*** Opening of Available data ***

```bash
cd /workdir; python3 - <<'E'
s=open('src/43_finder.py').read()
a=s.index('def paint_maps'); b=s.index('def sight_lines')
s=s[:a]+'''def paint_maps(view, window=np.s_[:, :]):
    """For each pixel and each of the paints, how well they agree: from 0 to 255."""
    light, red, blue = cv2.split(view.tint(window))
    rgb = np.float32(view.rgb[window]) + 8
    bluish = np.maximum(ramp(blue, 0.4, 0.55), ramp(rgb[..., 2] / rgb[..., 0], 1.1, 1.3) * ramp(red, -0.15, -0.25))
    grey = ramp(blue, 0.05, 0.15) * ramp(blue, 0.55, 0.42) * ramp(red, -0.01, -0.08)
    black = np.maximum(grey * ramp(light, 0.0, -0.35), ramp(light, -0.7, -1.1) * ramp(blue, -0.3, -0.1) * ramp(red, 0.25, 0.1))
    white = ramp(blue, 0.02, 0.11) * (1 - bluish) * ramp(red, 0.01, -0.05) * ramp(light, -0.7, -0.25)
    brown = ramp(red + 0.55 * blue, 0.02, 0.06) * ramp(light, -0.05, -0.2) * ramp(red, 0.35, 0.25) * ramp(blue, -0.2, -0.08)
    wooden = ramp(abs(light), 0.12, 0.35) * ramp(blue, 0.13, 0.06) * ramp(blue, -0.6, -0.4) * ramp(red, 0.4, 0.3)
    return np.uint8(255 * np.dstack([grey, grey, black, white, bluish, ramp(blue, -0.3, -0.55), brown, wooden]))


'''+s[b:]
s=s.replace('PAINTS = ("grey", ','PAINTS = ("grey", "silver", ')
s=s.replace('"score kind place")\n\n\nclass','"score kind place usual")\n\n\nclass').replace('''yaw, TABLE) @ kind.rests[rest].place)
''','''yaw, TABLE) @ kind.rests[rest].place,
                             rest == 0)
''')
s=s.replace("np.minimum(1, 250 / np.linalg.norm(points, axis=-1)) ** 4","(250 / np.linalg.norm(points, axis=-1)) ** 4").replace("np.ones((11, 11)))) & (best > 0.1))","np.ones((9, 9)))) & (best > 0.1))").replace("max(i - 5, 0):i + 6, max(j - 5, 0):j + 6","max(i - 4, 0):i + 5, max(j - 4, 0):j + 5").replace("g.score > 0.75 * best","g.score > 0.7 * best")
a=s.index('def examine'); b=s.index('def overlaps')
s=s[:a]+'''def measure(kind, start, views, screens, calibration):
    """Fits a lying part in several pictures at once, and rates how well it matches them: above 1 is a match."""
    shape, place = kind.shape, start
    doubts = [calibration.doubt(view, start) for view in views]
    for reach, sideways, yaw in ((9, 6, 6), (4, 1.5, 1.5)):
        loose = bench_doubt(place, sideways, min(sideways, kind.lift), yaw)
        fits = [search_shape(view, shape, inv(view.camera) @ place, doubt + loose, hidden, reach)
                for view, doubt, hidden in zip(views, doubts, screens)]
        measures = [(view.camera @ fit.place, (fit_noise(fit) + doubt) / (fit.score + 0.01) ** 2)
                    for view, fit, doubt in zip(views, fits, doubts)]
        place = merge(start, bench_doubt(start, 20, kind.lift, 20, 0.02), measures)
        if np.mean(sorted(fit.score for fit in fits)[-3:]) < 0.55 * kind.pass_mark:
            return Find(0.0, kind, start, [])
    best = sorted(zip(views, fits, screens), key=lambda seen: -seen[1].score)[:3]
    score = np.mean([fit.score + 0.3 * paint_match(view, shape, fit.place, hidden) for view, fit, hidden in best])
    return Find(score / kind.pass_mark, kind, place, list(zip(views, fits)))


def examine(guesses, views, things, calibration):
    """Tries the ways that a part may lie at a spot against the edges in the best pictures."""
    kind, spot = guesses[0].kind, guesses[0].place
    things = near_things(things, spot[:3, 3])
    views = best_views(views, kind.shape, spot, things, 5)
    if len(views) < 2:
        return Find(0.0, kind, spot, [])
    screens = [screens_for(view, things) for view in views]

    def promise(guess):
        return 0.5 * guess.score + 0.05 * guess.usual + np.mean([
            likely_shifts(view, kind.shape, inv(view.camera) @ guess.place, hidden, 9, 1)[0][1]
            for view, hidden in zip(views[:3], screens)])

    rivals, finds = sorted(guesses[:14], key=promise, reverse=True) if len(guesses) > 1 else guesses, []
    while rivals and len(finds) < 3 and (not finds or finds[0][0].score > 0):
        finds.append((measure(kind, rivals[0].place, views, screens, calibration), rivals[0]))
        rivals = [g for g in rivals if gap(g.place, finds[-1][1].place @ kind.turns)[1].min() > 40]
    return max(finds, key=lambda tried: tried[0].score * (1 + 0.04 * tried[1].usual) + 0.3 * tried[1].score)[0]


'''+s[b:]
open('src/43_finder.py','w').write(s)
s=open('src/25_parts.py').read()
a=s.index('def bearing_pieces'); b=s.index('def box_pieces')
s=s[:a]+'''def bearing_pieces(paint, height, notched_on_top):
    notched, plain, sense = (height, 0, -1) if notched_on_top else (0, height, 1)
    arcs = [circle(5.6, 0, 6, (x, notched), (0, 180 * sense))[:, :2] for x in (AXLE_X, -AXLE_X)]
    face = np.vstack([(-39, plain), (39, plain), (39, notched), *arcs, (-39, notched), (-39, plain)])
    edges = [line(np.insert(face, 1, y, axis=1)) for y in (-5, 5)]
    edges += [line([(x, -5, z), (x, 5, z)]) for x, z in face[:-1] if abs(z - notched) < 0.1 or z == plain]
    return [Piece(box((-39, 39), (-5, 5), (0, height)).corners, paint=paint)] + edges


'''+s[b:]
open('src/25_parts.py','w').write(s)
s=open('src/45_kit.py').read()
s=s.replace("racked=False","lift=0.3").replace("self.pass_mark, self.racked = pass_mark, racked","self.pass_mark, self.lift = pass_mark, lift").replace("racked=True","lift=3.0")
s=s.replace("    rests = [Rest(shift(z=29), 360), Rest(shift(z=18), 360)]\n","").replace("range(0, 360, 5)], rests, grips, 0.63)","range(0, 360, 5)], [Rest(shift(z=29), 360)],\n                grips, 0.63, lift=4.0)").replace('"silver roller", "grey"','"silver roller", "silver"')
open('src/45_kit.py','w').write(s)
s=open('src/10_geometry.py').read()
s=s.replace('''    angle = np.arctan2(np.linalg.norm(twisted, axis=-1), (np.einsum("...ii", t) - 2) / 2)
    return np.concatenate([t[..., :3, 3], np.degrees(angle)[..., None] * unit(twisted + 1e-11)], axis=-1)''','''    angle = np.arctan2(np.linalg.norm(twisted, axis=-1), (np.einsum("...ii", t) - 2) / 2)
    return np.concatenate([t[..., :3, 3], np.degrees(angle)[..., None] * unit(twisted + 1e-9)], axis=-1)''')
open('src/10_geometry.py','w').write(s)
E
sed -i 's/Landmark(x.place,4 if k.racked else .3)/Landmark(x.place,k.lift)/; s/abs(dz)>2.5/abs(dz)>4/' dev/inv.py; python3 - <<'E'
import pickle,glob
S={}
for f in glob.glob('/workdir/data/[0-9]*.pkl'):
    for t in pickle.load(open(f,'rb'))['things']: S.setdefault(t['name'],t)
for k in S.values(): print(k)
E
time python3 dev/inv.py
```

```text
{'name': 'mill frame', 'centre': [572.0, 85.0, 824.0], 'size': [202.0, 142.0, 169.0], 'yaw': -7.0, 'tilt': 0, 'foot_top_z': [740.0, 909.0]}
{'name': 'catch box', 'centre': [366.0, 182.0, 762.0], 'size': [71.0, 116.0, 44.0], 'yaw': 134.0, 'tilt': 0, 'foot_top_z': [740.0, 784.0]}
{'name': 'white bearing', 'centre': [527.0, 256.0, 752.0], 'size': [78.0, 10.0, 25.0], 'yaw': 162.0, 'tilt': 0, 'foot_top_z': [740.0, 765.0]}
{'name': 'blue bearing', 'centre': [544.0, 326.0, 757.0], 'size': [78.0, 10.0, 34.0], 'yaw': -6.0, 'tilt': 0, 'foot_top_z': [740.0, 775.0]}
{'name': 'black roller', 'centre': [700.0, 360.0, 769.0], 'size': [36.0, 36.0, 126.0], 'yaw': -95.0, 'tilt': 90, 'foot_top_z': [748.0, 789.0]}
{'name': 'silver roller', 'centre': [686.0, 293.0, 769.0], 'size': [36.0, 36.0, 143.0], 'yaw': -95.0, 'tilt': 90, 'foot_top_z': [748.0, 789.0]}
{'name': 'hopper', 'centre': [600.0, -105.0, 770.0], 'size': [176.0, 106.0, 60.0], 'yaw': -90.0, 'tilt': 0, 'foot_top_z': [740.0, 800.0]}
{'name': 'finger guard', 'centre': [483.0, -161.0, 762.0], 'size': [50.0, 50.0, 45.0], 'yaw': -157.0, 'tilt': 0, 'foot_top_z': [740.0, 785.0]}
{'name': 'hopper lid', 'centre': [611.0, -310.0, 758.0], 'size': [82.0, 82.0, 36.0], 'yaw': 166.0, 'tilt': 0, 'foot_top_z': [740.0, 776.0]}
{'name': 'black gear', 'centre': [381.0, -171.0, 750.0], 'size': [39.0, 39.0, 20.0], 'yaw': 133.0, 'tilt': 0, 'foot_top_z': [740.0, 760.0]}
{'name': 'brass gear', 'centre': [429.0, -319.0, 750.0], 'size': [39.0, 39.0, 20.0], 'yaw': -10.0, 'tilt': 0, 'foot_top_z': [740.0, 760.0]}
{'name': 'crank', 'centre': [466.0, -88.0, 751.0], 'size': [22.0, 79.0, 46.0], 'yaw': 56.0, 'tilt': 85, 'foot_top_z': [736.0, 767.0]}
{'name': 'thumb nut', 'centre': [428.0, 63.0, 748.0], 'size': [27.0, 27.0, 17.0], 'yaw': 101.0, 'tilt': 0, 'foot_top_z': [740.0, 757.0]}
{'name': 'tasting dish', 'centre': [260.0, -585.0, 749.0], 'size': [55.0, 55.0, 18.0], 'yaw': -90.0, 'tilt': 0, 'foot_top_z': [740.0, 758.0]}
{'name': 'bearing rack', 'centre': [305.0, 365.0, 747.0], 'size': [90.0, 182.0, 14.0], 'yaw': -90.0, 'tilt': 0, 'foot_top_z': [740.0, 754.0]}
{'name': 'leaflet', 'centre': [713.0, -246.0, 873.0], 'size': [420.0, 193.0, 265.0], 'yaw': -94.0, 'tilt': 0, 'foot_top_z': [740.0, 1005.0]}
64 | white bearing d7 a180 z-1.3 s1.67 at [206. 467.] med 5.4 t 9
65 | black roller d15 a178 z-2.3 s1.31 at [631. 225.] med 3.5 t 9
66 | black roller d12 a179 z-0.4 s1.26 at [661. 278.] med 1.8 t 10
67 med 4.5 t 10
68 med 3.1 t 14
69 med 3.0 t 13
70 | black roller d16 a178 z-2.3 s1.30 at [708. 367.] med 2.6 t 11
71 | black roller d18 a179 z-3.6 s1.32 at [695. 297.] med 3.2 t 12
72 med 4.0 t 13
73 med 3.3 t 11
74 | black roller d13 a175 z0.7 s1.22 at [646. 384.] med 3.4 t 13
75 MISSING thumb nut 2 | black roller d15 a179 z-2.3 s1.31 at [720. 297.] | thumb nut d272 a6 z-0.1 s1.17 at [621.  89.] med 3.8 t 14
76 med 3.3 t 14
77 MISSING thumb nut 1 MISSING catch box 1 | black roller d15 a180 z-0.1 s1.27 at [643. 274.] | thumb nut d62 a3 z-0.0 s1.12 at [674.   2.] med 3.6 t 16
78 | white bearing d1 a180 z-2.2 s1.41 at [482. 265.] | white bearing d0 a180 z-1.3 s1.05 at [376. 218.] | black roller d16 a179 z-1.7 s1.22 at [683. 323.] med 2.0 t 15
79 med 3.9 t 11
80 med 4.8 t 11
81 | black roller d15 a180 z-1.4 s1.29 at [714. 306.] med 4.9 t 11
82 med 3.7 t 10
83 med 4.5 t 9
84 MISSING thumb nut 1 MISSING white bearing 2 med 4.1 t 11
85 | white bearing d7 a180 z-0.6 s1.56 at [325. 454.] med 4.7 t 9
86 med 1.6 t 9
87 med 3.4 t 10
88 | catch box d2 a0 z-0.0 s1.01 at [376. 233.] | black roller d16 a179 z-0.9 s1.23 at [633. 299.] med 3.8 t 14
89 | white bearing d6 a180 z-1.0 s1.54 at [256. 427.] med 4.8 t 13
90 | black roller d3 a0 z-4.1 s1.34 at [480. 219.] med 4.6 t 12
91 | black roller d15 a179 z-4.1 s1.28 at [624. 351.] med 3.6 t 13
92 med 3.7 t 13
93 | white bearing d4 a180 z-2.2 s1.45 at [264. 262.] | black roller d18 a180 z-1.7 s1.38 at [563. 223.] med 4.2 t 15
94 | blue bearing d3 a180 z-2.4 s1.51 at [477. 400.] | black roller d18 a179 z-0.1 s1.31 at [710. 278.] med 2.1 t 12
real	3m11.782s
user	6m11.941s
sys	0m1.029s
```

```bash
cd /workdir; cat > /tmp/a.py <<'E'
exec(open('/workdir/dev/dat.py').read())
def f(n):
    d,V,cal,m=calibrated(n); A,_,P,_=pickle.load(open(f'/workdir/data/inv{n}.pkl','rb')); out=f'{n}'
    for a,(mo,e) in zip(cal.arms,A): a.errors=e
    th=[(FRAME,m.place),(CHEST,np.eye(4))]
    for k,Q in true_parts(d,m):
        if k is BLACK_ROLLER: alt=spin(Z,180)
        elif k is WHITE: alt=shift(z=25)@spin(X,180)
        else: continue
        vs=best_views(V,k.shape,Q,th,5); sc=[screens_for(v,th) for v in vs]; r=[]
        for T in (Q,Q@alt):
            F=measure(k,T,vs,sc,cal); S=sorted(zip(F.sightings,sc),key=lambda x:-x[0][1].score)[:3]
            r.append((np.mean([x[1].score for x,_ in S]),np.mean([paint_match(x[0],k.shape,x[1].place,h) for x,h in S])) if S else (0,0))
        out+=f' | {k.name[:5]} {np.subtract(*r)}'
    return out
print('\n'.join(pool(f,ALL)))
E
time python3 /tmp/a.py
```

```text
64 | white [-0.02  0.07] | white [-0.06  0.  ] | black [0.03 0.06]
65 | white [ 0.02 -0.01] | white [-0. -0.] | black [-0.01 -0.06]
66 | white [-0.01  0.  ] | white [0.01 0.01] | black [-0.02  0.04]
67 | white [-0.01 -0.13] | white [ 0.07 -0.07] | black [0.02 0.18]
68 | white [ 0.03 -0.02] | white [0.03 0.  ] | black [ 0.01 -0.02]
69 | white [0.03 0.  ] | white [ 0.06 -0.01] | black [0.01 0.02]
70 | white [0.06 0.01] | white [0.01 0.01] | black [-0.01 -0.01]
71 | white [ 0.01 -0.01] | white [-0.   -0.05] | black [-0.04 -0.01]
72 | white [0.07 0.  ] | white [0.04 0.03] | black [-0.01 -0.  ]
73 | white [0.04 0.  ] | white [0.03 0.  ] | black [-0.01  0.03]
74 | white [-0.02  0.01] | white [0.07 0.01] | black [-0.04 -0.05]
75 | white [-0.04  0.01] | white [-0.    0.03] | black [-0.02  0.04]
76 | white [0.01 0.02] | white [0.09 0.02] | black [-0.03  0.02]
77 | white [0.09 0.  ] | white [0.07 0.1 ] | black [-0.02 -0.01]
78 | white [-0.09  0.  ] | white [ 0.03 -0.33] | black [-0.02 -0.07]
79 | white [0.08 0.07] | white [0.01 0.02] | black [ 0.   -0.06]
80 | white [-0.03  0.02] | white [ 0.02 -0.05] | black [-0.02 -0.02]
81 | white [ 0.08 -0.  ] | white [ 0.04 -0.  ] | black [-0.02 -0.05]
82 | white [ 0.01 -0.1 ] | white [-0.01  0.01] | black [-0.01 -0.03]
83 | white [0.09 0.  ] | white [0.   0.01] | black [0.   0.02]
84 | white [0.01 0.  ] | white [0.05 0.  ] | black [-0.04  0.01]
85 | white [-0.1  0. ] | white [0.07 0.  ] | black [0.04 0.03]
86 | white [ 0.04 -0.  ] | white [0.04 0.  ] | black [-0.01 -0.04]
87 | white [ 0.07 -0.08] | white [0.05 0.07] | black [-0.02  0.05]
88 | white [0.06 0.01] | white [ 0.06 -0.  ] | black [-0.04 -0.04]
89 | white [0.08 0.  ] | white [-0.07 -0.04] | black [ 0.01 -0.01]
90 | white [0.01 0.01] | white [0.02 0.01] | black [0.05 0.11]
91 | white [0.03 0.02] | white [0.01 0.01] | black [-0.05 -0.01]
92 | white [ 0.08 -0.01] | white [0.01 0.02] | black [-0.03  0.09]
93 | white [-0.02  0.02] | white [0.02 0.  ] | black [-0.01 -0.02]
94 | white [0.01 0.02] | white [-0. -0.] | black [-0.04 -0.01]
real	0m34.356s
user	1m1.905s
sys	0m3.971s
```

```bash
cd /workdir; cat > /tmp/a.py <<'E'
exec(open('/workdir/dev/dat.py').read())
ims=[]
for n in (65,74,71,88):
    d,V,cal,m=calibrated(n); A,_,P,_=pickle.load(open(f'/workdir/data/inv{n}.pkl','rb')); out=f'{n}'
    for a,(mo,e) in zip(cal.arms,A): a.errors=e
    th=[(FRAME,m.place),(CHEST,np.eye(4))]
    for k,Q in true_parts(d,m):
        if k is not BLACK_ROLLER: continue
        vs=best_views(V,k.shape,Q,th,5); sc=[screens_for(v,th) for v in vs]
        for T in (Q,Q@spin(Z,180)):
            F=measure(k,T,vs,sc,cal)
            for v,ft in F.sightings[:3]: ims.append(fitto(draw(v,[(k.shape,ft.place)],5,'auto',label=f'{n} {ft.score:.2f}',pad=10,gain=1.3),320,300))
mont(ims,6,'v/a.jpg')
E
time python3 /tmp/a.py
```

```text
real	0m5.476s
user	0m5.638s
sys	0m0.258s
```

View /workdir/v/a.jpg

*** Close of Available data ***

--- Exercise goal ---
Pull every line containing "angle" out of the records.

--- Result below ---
s=s.replace('''    angle = np.arctan2(np.linalg.norm(twisted, axis=-1), (np.einsum("...ii", t) - 2) / 2)
    return np.concatenate([t[..., :3, 3], np.degrees(angle)[..., None] * unit(twisted + 1e-11)], axis=-1)''','''    angle = np.arctan2(np.linalg.norm(twisted, axis=-1), (np.einsum("...ii", t) - 2) / 2)
    return np.concatenate([t[..., :3, 3], np.degrees(angle)[..., None] * unit(twisted + 1e-9)], axis=-1)''')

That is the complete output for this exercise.